基於爭做“一流國家”的對外戰略目標, 安倍政府領導下的日本對印太地緣政治反應積極。對“印太”地緣戰略理念的追隨, 不僅體現在日本領導人對外戰略思想和政策思路中, 也體現在日本的外交實踐中。日本的“印太”戰略理念通過三個途徑加以實施:安全保障、經濟合作以及文化和人文社會交流。日本“印太”地緣外交的實質是謀求“政治大國”地位、獲取經濟利益及拉動長期低迷的日本經濟發展、針對中國的較量與博弈。可以預見, 隨著印太地區利益格局的變化, 中國外交戰略的拓展、中國的崛起難以逆轉, 美國戰略的不確定性, 未來日美印太戰略前景黯淡, 以日本為主推動印太戰略則更沒有現實基礎。

關鍵詞]日本外交; 印太戰略; 政策實踐; 走向與前景

作者簡介]張耀之 (1987—) , 女, 山西呂梁人, 法學碩士, 編輯, 主要從事國際關係、日本外交的研究。

文章來源]《日本問題研究》2018年第2期

隨著中國、印度等新興國家的群體性崛起以及奧巴馬執政時期美國“亞太再平衡”戰略的實施, 國際格局發生了重大的變化。從西太平洋到東印度洋, 包括昔日“邊緣地帶”(1)[1]、“不穩定弧”以及馬六甲海峽、南海和臺灣海峽等重要海上通道在內的跨兩洋區域, 開始被一些國家官方人士和學者稱為“印太” (Indo-Pacific) 地區, 並作為一個包括政治、經濟和安全因素在內的新地緣戰略概念而迅速引起關注, 日漸成為國際格局變動及大國力量關注的重點區域。

“印太”概念強調的是在歐美等老牌國家的經濟相對衰落的背景下, 印太地區新興經濟體迅速發展, 並已擔當了世界經濟增長的“主引擎”、極有可能趕超歐美, 成為新的世界經濟和權力中心的國際政治經濟現實。
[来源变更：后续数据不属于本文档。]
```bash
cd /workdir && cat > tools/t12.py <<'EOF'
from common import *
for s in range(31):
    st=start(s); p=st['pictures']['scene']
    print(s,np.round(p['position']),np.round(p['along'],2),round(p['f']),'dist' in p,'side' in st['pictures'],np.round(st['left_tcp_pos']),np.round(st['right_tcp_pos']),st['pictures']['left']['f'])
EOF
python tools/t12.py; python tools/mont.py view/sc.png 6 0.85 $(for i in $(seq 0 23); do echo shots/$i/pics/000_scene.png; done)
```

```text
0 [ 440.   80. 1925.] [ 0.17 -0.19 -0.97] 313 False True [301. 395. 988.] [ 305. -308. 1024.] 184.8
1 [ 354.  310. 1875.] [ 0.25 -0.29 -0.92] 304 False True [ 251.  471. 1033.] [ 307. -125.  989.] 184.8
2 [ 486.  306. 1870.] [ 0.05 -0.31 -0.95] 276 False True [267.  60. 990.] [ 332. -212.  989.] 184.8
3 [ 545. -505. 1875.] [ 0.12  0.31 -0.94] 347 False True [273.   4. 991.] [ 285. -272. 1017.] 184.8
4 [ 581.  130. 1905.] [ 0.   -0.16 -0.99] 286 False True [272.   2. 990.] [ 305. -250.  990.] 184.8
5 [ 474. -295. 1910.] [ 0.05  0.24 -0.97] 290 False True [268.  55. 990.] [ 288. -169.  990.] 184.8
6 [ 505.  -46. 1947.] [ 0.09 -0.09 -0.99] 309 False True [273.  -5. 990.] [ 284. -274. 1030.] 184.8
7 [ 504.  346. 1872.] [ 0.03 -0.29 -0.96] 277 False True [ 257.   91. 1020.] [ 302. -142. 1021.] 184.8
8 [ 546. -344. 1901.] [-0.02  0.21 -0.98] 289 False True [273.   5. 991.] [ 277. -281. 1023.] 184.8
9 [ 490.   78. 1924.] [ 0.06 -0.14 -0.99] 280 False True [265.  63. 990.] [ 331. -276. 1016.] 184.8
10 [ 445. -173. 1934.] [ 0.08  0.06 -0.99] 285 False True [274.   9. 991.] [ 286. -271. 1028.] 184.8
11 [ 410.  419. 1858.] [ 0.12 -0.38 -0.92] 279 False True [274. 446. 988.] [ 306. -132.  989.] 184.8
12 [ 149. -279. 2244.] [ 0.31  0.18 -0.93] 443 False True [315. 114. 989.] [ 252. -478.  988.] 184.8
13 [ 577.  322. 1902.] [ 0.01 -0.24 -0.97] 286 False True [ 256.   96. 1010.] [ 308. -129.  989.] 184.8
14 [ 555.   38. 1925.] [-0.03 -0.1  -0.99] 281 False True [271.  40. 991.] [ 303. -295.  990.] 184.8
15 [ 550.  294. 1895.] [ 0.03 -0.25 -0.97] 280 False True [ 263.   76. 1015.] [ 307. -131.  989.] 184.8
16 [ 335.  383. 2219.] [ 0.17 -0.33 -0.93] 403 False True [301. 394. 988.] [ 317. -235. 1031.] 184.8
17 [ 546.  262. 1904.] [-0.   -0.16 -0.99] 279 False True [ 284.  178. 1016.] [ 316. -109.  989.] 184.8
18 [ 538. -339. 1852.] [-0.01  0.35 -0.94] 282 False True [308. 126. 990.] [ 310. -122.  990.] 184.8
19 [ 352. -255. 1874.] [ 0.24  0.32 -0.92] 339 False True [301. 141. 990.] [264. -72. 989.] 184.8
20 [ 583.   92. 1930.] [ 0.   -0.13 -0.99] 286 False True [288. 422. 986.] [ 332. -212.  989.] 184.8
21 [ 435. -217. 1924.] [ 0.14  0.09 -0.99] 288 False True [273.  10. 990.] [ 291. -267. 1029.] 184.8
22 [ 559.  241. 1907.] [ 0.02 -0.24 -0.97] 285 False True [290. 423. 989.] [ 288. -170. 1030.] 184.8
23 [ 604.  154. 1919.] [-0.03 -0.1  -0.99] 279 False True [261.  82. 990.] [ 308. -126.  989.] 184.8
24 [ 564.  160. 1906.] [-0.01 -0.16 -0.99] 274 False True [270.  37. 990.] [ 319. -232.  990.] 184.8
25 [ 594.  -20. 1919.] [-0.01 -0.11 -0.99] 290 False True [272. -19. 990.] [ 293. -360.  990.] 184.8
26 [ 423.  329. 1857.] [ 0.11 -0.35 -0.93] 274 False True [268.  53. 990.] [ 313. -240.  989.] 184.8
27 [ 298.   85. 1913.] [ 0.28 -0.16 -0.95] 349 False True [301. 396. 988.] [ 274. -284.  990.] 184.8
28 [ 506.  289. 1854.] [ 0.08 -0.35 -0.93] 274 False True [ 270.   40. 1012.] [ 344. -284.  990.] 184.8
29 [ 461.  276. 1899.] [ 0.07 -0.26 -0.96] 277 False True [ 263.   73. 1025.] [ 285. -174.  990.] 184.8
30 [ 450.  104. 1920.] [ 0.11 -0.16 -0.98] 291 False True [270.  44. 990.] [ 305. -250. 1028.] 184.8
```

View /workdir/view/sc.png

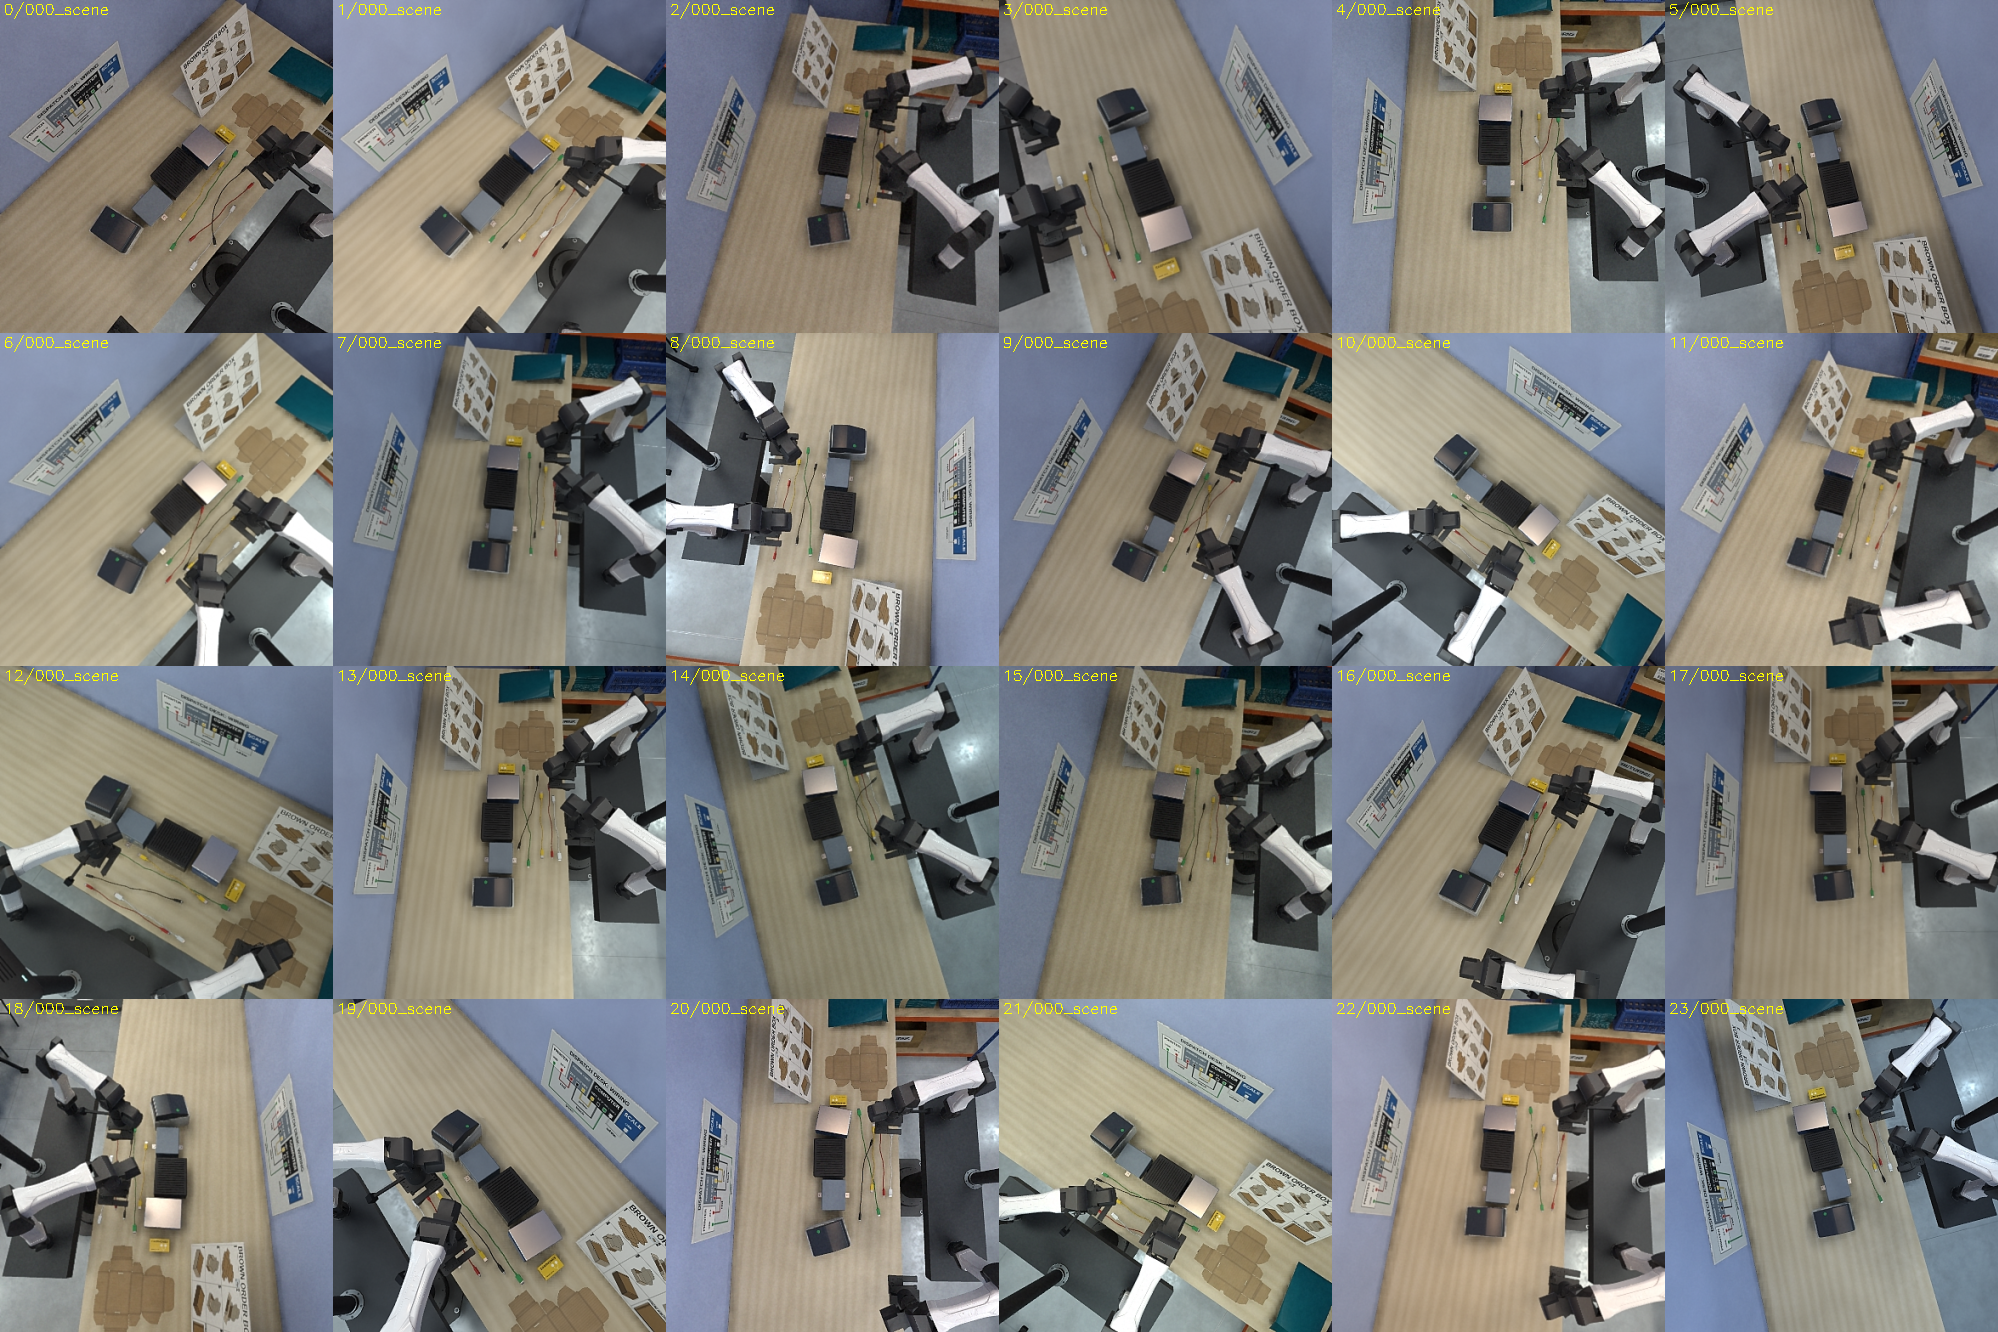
“印太”首先是一個地緣政治概念, 即以印度為中心, 將南亞、印度洋地區與傳統地緣政治中的“亞太”概念結合起來, 實現太平洋與印度洋“兩洋交匯”, 並將兩洋地區納入到一個統一的地區戰略框架內。如印度學者拉賈·莫漢所指出的, 在傳統認知上, 印度洋和太平洋相互間各自獨立, “但是新的區域視角將二者連接為一個整體”

[2], 其所指正是“印太”。其次, “印太”概念的提出和興盛並不是簡單的區域聯合與擴大化, 反映的是地區和全球政治的某種新趨勢和新動向。進入21世紀以來, 特別是近幾年來, 美國、日本、印度、澳大利亞等國家的戰略學者開始關注“印太”概念, 且迅速轉化為本國的戰略理念以及政策實踐[3]。各種角逐力量試圖利用這一概念, 在新的地緣政治區域下爭取更多的國際話語權和規則制定權。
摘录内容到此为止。